Tonight, my New Church congregation will celebrate its first Holy Supper/ Holy Communion together!  Since we have so many new people this is what I wrote to them as a way to get ready for this beautiful sacrament.


Holy Supper/ Holy Communion

Holy Communion, called by some Holy Supper, is an ancient Christian  sacrament body spoken of in the Gospels.  From the Gospel of Luke ...

14 When the hour had come, He sat down, and the twelve apostles with Him.  15 Then He said to them, "With fervent desire I have desired to eat this Passover with you before I suffer;  16 for I say to you, I will no longer eat of it until it is fulfilled in the kingdom of God." 17 Then He took the cup, and gave thanks, and said, "Take this and divide it among yourselves;  18 for I say to you, I will not drink of the fruit of the vine until the kingdom of God comes."19 And He took bread, gave thanks and broke it, and gave it to them, saying, "This is My body which is given for you; do this in remembrance of Me." 20 Likewise He also tookis the new covenant in My blood, which is shed for you.

In the Christian New Church, we celebrate Holy Communion several  times a year.  The actual service includes a brief talk, and then the  wine and bread are passed and everyone partakes.  (Water or juice is  provided for those whom the consumption of alcohol is unwise or  unhealthy.)  Within what is actually a rather simple sacrament lies a  true celebration of the heart of the Christian faith - or as the New  Church theology phrases it, "the primary thing of external worship."

The first part to consider is that the call the celebrate the Holy  Supper is an unqualified call.  Regardless of our station in life -  broken or blessed - we are called by Jesus to this communion.  He  arrived in life living with others as they were.  Around the table of 12  disciples - the first group gathered for the Holy Supper - were Thomas  the serial doubter, Judas the betrayer, Peter the mercurial hot-and-cold  one.  The other 8 brought their imperfections as well.   We will bring  the same.

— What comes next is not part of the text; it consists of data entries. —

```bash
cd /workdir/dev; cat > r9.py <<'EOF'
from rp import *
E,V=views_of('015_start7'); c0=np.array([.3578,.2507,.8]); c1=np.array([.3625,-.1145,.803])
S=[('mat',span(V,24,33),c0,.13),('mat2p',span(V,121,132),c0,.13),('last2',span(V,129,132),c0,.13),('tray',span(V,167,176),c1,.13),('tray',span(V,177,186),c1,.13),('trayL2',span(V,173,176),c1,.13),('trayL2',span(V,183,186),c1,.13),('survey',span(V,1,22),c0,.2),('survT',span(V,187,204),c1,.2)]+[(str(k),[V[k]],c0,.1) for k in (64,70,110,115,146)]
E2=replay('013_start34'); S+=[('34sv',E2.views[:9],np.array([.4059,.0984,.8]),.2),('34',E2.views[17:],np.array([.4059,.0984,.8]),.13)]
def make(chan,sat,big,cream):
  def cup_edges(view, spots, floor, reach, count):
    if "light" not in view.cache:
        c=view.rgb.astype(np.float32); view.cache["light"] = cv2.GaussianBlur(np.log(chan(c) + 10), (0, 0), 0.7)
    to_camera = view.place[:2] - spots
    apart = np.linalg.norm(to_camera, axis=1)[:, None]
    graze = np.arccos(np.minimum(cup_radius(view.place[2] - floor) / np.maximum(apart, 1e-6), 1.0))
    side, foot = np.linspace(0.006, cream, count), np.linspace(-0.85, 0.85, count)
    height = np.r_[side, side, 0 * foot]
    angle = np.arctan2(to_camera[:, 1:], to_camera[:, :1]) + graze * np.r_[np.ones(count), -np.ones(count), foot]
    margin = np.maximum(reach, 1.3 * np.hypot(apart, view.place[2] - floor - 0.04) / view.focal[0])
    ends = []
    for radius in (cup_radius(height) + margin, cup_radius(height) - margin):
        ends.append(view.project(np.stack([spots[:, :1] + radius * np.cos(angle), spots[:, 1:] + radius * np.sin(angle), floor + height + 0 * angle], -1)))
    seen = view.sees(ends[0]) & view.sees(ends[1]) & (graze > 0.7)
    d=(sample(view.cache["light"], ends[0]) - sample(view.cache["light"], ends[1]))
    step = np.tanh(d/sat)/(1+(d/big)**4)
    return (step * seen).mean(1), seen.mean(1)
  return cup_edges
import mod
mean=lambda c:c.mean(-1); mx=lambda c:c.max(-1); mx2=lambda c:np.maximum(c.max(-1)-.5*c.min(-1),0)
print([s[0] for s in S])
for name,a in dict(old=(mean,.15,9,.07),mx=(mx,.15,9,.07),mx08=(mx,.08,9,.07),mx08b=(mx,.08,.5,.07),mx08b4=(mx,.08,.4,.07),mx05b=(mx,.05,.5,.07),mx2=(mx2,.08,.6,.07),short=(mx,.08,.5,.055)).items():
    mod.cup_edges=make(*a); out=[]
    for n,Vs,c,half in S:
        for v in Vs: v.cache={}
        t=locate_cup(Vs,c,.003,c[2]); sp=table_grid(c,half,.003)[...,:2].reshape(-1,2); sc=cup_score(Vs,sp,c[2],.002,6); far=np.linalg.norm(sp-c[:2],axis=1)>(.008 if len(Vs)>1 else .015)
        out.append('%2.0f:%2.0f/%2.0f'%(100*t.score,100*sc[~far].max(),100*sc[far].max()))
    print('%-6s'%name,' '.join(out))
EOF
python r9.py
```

Secondly, consider the elements of the Holy Supper - unleavened  bread and wine.  We are asked to picture unleavened bread as symbolizing  our desire to bring a "sincere heart" to life.  A sincere heart wraps  around that deep call to love unconditionally.  We take it into us -  "eating it" - because that is life - bringing in that piece of God.

Wine differs from the bread in that wine actually comes into being  from fermentation process.  This makes for a fascinating paradox within  the elements - one, unleavened bread, "pure," the other, wine,  "contested."   Fermentation images the struggle of truth with falsity,  with the end - wine - becoming the fruit of that struggle.  We must  welcome that struggle.  It is part of life.  I love the words of Yann  Martel that speak so clearly to the struggle ....

Doubt is useful for a while.  We must  all pass through the Garden  of Gethsemane.  If Christ played with doubt, so must we.  If Christ  spent an anguished night in prayer, if He burst out from the Cross, “My  God, my God, why have you forsaken me?” then surely we are also  permitted doubt.  But we must move on.  To choose doubt as a philosophy  of life is akin to choosing immobility as a means of transportation.

So we bring the sincere heart and truth born of struggle together,  together.  Sit with the words.  In this Christian denomination, I will  file a report at the end of year that asks me to record the number of celebrants.    What a marvelous word!  How many "celebrated" this wondrous sacrament!   And we celebrate it in the form of a holy "communion" - an act or  instance of sharing, together.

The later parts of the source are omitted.